Dia istimewa. Dengan tegak dia berjalan menggunakan kruk. Tak ada raut lelah, tak ada ekspresi minta dikasihani. Kaki kanannya tak sempurna, hanya tersisa separuh paha. Jalan yang berundak-undak tentu bukanlah medan yang mudah baginya. Beratnya beban di kepala tentu menjadikan kesulitan tersendiri untuk terus melangkahkan kaki. Namun, kekuatan itu tetap terpancar dari sorot matanya.
Pak Timin, lelaki sepuh dengan tiga anak yang kesemuanya telah berkeluarga ini tak mau diam berpangku tangan.
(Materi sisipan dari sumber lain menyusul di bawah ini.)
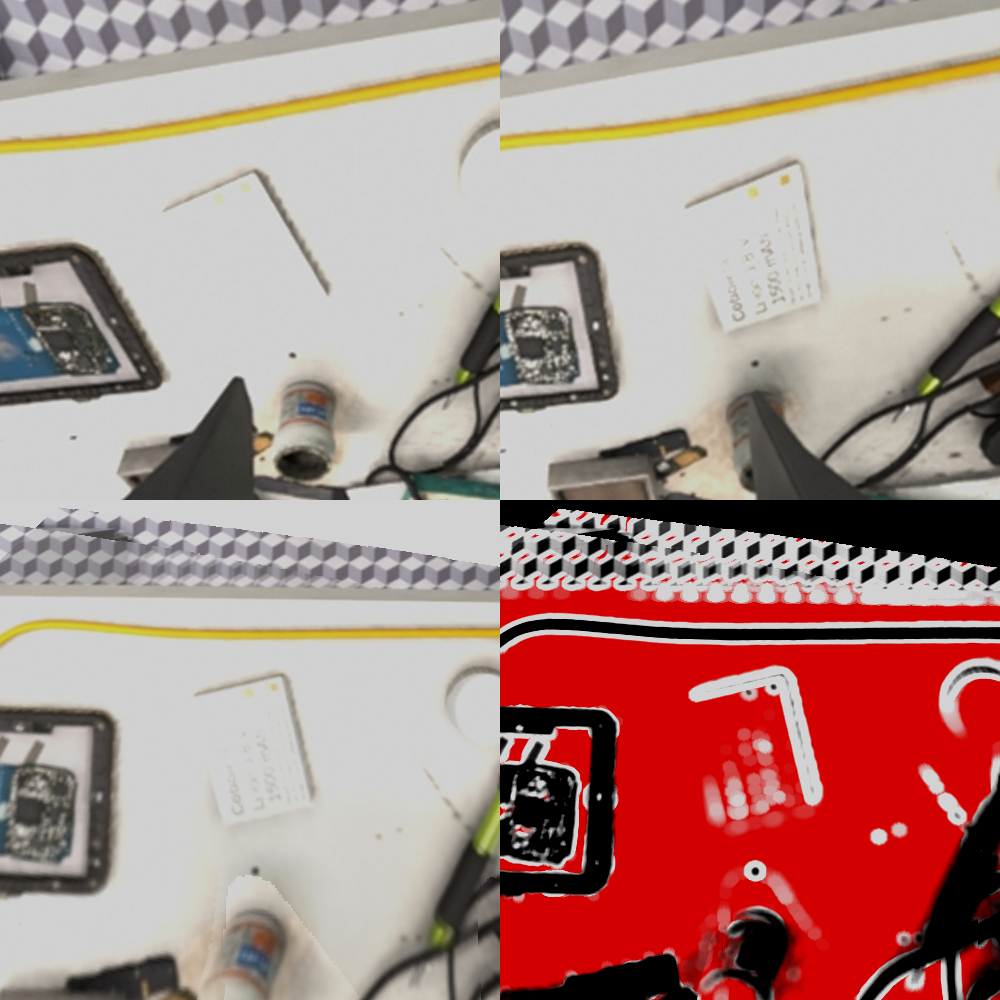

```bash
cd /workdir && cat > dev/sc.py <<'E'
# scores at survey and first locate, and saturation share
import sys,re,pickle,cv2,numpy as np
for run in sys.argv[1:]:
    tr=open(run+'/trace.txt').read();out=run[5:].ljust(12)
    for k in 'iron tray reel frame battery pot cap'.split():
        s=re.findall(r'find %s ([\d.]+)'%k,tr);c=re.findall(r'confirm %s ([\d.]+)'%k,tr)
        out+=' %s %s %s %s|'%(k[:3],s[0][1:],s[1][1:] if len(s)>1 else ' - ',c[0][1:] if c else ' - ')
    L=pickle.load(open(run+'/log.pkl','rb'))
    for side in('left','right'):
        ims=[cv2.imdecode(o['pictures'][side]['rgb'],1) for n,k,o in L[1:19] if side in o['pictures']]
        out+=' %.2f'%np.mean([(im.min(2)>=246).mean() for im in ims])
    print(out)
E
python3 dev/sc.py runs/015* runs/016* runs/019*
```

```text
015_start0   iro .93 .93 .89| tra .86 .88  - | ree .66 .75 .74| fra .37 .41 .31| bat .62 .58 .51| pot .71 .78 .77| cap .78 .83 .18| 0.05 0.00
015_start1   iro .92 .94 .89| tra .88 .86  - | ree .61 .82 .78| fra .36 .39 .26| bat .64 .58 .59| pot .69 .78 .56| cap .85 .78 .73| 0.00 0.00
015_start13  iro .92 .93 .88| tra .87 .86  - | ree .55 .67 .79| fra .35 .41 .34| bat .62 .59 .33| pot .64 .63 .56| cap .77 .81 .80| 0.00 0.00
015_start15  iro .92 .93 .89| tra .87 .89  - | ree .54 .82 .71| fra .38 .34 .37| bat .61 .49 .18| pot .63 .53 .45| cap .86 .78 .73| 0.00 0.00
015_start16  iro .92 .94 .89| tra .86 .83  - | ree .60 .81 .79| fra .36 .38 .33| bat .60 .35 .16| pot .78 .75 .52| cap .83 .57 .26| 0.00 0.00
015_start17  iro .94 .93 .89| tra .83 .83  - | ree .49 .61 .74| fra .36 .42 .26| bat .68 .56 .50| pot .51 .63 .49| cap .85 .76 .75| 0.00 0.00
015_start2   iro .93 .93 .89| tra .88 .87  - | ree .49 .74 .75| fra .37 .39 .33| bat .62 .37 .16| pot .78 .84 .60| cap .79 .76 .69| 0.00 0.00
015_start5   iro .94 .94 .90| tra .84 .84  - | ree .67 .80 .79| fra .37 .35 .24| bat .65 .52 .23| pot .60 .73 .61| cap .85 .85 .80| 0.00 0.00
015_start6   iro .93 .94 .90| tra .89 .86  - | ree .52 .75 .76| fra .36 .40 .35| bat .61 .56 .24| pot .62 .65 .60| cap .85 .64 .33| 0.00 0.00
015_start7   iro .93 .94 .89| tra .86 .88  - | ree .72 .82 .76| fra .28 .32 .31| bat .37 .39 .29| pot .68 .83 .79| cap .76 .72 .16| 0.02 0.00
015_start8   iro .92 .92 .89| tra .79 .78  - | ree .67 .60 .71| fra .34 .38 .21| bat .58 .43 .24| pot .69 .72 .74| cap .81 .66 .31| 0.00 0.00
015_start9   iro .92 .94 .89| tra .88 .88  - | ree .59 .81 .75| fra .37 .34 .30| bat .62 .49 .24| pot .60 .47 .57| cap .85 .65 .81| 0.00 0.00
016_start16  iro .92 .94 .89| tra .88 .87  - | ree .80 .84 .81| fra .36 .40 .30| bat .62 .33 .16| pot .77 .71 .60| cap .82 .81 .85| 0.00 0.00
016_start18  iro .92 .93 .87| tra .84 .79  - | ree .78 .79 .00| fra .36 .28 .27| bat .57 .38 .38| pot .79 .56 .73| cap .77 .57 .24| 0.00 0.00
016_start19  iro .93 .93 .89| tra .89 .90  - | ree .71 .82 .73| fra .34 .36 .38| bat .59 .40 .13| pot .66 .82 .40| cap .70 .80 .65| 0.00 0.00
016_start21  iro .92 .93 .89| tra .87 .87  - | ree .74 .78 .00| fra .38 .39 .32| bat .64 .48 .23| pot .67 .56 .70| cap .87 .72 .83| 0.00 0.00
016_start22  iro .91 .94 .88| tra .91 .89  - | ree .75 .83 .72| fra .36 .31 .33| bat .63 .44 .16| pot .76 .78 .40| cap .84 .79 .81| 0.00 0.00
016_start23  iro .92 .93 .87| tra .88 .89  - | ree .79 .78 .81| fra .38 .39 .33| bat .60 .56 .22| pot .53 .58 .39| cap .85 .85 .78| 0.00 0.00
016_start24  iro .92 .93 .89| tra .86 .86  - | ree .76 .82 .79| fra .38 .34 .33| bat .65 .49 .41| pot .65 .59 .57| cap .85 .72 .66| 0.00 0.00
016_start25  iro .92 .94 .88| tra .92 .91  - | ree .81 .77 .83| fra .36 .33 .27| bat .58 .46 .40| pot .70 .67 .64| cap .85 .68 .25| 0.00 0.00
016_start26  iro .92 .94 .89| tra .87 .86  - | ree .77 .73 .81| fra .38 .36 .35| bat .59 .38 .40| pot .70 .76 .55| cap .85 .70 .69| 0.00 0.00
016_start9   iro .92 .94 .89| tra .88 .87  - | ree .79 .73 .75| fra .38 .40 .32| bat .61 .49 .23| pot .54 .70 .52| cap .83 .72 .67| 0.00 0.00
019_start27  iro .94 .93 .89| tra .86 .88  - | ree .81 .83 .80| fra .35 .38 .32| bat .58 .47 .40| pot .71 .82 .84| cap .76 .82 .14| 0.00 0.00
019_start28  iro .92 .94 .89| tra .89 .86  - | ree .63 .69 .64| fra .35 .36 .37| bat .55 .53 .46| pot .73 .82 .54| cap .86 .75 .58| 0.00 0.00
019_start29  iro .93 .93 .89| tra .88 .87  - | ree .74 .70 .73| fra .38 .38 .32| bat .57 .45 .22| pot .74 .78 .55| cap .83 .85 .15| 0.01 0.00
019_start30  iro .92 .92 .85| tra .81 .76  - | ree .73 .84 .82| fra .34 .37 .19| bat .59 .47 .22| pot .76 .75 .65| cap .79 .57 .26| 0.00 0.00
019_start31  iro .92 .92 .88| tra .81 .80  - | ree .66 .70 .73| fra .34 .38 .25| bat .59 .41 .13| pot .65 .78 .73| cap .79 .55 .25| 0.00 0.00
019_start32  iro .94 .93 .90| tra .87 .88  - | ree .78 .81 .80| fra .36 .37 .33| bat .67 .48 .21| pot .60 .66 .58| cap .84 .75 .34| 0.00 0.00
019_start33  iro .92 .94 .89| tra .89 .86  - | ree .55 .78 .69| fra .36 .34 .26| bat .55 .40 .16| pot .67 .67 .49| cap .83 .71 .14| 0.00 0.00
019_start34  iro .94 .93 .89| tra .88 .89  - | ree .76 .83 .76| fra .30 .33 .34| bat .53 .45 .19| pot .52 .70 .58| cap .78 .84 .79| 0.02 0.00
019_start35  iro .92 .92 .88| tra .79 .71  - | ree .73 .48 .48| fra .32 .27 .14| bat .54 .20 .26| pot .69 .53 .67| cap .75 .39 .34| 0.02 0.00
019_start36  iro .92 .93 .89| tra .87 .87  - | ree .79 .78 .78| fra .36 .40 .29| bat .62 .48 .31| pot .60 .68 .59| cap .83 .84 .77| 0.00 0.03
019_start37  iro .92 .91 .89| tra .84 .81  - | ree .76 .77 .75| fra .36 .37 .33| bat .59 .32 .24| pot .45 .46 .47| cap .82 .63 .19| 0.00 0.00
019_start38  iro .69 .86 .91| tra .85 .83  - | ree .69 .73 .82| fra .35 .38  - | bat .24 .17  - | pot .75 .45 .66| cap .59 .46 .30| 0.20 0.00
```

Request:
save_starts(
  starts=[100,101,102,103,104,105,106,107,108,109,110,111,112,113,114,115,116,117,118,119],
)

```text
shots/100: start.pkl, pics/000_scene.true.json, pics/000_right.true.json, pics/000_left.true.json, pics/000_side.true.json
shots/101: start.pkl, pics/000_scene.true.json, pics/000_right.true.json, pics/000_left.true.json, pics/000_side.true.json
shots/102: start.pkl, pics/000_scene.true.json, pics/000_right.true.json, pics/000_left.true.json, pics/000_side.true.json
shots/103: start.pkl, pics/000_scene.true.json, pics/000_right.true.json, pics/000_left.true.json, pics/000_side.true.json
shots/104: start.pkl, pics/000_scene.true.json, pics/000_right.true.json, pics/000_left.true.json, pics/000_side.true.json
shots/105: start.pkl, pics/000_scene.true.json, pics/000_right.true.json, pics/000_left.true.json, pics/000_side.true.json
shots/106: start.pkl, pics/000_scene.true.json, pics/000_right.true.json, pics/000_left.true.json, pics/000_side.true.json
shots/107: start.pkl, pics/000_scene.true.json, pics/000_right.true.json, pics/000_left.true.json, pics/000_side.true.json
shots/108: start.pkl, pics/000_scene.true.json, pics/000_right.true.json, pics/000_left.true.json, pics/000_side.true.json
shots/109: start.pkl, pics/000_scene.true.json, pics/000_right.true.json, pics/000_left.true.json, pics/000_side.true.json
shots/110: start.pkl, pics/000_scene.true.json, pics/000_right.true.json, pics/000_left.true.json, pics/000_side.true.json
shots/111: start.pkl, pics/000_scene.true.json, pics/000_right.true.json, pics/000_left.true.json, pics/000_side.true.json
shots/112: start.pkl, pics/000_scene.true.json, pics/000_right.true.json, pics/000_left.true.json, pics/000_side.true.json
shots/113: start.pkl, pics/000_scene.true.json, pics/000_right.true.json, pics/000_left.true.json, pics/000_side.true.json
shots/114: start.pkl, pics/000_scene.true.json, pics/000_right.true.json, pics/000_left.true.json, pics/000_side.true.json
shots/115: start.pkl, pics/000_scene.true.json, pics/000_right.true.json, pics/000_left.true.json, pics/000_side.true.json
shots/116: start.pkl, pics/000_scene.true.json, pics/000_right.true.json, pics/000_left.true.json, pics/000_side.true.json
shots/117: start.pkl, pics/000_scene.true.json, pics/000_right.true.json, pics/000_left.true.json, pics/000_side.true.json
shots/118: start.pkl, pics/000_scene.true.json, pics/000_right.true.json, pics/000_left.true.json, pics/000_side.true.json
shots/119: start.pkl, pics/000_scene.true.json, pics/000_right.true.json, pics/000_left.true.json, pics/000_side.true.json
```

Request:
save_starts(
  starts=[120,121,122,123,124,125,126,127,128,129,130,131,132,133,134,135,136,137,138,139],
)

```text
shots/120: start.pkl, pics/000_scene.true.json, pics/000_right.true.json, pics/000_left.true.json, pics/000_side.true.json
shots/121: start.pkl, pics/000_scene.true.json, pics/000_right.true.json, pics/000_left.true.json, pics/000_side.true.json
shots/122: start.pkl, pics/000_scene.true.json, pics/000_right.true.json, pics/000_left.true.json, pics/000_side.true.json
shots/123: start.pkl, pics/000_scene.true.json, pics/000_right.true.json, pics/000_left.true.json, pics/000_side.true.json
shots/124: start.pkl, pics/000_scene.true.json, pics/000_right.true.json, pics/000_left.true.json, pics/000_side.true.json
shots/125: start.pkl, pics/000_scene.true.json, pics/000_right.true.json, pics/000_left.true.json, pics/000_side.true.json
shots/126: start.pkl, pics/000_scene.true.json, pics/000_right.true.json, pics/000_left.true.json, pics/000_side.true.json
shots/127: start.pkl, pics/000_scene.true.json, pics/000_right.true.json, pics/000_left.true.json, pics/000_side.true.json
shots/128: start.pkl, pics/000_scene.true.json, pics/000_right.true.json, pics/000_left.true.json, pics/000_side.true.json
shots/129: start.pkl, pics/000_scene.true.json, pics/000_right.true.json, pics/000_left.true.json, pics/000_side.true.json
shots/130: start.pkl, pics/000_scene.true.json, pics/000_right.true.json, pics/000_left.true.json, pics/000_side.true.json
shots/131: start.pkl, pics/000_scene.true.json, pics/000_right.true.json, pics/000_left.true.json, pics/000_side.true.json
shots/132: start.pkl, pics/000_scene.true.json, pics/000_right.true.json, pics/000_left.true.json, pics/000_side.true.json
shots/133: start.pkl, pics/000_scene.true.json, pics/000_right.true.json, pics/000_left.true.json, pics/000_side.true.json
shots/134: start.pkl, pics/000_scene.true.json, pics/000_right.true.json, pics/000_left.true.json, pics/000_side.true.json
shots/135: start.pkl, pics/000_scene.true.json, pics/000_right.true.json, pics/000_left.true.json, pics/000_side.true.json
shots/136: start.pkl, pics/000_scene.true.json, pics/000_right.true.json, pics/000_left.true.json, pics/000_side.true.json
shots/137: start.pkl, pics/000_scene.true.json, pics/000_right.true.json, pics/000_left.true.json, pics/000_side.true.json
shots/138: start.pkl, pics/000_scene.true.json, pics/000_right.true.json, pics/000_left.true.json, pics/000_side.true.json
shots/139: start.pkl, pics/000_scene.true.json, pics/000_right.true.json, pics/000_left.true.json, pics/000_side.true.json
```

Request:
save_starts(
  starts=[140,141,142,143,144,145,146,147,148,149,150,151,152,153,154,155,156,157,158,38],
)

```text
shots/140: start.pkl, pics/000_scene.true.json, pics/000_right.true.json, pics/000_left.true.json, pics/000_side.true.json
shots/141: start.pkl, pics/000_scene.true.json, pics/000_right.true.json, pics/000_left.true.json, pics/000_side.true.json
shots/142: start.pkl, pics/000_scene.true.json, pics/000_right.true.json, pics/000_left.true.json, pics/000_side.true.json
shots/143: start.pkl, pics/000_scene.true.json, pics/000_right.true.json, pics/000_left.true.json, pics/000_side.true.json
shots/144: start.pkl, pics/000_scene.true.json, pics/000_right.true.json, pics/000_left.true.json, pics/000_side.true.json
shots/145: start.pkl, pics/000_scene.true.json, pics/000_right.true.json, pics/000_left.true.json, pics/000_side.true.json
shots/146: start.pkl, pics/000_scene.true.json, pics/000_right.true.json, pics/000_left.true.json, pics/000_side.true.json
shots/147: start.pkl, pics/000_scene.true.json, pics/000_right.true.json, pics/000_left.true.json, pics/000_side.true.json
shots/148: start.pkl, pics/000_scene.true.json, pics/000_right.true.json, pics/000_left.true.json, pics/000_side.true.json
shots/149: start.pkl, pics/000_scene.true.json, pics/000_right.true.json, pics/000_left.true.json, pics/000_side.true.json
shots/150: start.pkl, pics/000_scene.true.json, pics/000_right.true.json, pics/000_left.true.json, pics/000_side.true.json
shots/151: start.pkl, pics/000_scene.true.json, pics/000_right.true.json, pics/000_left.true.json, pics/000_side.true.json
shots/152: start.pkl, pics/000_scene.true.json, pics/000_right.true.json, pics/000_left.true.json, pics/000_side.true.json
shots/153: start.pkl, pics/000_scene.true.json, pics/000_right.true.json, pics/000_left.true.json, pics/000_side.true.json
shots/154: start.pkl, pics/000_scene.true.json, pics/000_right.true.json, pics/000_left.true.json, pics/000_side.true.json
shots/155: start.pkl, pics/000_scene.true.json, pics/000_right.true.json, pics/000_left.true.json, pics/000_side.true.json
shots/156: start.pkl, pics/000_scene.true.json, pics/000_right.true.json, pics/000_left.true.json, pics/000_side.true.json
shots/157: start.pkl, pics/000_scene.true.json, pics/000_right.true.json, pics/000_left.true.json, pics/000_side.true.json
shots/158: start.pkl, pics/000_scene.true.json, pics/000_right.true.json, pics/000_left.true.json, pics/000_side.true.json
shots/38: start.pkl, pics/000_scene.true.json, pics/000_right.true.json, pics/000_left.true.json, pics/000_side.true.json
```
Tak mau menggantungkan hidup kepada anak-anaknya meski adalah sebuah kewajaran jika ia di usia tuanya diperlakukan istimewa oleh buah hati yang telah dibesarkannya.
Dia tak berharap balas atas kasih sayang yang diberikan kepada putra-putrinya. Ia tak membiarkan masa senjanya berlalu tanpa ada yang dilakukannya menjemput rizki dari Sang Pencipta. Ia memilih menjemput rizki dengan cara mulia, tanpa membohongi, tanpa mendzalimi, tanpa membuat orang lain terbebani.
Sungguh pak Timin mnegajarkan sebuah makna kepada kita, bahwa sejatinya tak mengeluh dalam kesulitan adalah sebuah wujud kesabaran, terus berkarya dalam keterbatasan adalah sebentuk kesyukuran. Dari sanalah kebahagiaan bermula.